Зато о том, сколь глубоко идея историчности слилась с бытием в русской мысли, можно судить по такому ее образцу — позднему и крайнему, — где она проявляет готовность и способность мыслить строго логически-структурно: «<…> “История" ведь и есть в конце концов та действительность, которая нас окружает и из анализа которой должна исходить философия… по сравнению с историей всякая другая действительность должна представляться как “часть” или абстракция»[4].

Эти слова принадлежат мыслителю, который столь глубоко усвоил представления и язык немецкой философии, что, казалось бы, в нем не должно было остаться ничего от русской мыслительной традиции, — тогда Густав Шпет принадлежал бы исключительно к немецкой феноменологии, а в перспективен интернациональному феноменологическому движению. Г. Шпет, которого высоко ценил его учитель Эдмунд Гуссерль[5], очень скоро придает, однако, новые акценты феноменологической философии — главное, это осмысление действительности как действительности исторической (что должно было резко контрастировать с аисторизмом мышления довоенного Гуссерля[6]), затем соединение феноменологии с психологией народов, или этнической психологией, и, наконец, отмеченное чрезвычайной важностью и оказавшееся поистине провидческим синтезирование феноменологии и герменевтики[7], — что в немецкой философии и науке было достигнуто лишь значительно позже.

Во всем, в чем Г. Шпет обгонял развитие феноменологической школы в Германии[8], сказывается стержневое воздействие русской мыслительной традиции, в свое время опосредованной Западом. Скрещение традиций, их мотивов совершалось именно так, как то подсказывала русская традиция, — и это при том нетипичном для нее, что заключалось в творчестве Г. Шпета.

Так, Г. Шпет не может усомниться в объективности бытия — данного первично, цельно и субстанциально: «<…> непредвзятое описание действительности во всей ее конкретной — исторической — полноте разрушает гипотезу о том, будто эта действительность есть только комплекс “ощущений”*, — и такая убежденность, с одной стороны, подкрепляется антипсихологизмом феноменологии, а с другой, определяется русской традицией, которая и в XIX в., в разгар психологизма, не склонна была признавать и допускать психологизм в таком оголенно-инди-видуалистическом и субъективистском духе (со всеми его отражениями в философии и науке), как западная, в том числе немецкая культура; соответствующее понимание бытия, онтологическая предпосылка Шпета, позволяет ему трактовать в социальном плане то, что в некоторых течениях феноменологии так и осталось отвлеченной, структурно-логической проблемой интерсубъективности[10]. Для литературоведа здесь прежде всего интересна связь мысли Г. Шпета и раннего М. Бахтина.

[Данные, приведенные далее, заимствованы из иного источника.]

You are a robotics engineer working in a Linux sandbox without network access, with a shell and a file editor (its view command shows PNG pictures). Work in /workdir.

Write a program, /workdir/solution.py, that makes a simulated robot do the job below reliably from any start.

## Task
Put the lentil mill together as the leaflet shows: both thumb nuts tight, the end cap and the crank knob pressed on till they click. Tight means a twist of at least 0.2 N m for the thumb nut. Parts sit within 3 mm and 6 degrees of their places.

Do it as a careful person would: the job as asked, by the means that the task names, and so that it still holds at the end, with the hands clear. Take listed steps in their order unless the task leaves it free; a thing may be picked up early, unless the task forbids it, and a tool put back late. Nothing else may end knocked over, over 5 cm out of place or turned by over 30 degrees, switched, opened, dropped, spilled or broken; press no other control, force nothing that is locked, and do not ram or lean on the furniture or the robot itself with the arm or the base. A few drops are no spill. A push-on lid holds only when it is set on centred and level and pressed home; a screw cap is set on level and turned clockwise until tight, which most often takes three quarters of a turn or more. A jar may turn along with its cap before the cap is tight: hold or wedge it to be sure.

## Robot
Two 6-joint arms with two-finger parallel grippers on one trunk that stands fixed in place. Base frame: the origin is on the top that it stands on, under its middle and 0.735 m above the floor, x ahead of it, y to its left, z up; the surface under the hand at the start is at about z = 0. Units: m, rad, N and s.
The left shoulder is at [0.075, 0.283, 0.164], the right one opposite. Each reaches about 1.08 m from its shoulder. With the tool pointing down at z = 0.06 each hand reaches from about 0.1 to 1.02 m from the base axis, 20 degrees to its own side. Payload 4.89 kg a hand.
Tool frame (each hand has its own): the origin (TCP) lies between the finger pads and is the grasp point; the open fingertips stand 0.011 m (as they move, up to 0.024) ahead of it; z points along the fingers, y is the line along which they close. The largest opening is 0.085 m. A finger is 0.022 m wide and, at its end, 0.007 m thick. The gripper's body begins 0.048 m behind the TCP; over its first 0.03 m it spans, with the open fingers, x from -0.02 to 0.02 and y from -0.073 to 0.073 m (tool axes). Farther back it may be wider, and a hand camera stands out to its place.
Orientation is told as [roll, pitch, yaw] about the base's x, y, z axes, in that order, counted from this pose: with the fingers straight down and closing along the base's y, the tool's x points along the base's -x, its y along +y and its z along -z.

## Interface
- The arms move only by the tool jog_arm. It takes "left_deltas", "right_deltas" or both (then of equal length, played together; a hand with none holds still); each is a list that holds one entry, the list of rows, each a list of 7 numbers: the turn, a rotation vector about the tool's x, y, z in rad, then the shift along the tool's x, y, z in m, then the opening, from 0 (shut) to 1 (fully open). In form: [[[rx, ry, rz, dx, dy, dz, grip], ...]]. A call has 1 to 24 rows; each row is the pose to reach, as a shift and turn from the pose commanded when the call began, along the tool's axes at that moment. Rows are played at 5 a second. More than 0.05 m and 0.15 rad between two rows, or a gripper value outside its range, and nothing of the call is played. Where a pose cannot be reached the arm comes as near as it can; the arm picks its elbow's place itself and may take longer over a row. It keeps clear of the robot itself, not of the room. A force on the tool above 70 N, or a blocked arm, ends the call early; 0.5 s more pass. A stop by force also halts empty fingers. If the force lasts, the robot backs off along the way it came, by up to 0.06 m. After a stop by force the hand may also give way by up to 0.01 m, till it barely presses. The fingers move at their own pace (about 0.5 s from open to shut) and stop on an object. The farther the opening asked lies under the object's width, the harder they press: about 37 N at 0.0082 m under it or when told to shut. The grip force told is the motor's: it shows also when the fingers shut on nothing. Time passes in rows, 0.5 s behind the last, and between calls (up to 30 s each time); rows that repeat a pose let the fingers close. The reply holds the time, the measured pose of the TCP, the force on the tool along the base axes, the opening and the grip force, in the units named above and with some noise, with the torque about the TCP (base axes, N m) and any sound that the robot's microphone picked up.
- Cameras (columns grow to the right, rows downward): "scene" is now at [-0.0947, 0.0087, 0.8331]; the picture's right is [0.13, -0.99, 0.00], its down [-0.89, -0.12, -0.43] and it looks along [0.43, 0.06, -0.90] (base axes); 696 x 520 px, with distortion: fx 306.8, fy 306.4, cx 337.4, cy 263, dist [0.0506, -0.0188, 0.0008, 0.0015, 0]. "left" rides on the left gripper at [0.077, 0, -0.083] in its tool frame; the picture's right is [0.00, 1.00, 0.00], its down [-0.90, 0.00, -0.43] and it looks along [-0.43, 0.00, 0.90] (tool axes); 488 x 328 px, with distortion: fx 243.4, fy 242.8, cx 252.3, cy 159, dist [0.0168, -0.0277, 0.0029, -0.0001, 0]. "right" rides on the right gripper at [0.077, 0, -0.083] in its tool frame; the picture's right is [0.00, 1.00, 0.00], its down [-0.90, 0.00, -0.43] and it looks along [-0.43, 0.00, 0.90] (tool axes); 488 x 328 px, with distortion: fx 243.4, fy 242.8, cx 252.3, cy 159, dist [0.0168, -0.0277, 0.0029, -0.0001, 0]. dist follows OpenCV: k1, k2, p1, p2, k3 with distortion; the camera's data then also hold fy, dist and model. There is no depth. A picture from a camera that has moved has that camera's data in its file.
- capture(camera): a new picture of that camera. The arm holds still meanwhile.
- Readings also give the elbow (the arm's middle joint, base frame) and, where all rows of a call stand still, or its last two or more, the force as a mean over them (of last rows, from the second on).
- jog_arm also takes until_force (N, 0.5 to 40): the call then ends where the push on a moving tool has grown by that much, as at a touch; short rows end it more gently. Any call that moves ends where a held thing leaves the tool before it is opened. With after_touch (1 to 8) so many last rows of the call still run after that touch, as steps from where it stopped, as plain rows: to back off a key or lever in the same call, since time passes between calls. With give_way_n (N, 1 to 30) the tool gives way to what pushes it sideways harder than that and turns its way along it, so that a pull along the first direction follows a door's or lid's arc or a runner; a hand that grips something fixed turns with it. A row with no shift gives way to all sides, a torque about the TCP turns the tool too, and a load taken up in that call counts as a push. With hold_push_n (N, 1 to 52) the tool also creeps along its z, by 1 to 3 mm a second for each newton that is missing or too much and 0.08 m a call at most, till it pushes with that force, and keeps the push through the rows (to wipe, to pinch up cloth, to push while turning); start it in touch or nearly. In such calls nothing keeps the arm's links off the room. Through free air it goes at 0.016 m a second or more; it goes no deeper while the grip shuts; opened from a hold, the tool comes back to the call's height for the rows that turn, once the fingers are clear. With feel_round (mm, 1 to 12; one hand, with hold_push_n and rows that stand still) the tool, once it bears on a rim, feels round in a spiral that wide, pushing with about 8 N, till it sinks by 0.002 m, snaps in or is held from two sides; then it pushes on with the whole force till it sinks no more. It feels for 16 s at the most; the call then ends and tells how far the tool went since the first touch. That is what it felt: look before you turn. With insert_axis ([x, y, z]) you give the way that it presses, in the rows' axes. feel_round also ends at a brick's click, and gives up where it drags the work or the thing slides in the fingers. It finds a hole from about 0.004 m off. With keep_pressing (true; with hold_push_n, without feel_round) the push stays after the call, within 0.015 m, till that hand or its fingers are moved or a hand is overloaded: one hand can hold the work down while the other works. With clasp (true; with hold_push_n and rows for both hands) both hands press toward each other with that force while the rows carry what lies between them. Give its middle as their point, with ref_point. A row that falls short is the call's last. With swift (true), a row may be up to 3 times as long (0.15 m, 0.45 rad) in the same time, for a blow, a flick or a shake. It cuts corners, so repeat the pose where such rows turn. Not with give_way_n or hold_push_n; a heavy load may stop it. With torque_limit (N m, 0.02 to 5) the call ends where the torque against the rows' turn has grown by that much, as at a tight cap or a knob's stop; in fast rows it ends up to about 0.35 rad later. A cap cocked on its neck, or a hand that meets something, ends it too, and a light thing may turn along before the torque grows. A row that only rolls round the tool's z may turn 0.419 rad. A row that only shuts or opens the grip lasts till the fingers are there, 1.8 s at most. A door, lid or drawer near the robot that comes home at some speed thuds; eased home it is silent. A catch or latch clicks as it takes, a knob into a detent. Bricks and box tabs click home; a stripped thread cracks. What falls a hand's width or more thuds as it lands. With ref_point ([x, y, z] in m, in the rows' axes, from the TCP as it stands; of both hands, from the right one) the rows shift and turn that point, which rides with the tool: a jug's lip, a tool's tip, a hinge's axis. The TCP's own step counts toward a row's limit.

Та же бытийность мысли прослеживается и в области эстетики и поэтики, тут у Г. Шпета тоже происходит скрещение различных интеллектуальных традиций — поскольку же оно неполно, то неизбежно их совмещение и сосуществование. Так, у Г. Шпета резко ощутимо воздействие формалистической эстетики, под которой мы имеем сейчас в виду строго определенную, идущую от И. Канта — И. Ф. Гербарта и от Б. Больцано и его учеников, традицию, оформившуюся на австралийской почве (Роберт Циммерман) и, в частности, получившую солидное продолжение в Чехии. Такая формалистическая эстетика требовала, например, абсолютно жесткого, неумолимого разграничения искусств и, далее, любых художественных жанров, между которыми будто бы нет и не может быть переходов[11]. Присущий той же традиции логицизм требовал такого же размежевания научных дисциплин. Ей же свойственный духовный аристократизм сказывается у Г. Шпета в оценках литературы — реализм XIX в. для него совершенно неприемлем, как что-то ценное он «сломался вместе с Гоголем»[12], а впоследствии остается лишь «натурализмом» — «чистым эстетическим нигилизмом»[13]. Между тем феноменологическое тяготение к чистому духовному предмету смыкается с онтологизмом русской традиции и реализм возвращается в эстетику в углубленном смысле: «Реальная вещь есть фундирующее основание поэтической. Всякий поэтический предмет есть также предмет реальный. Поэтому-то реализм есть specificum всякой поэзии»[14]; «Реализм, если он — не реализм духа, а только природы и души, есть отвлеченный реализм, скат в “ничто” натурализма»[15]; «Новый реализм, реализм выраженный, а не реализм быта, будет выражением того, что есть, а не того, что случается и бывает, того, что действительно есть, а не того, что кажется[16]. В таком онтологизме традиционно русская субстанциальная цельность как мыслительная основа еще усилена и философски прояснена— с одной стороны, традициями, родственными в позитивном (опора на вещь), с другой же, родственными в негативном — своей обращенностью против субъективного идеализма и психологизма.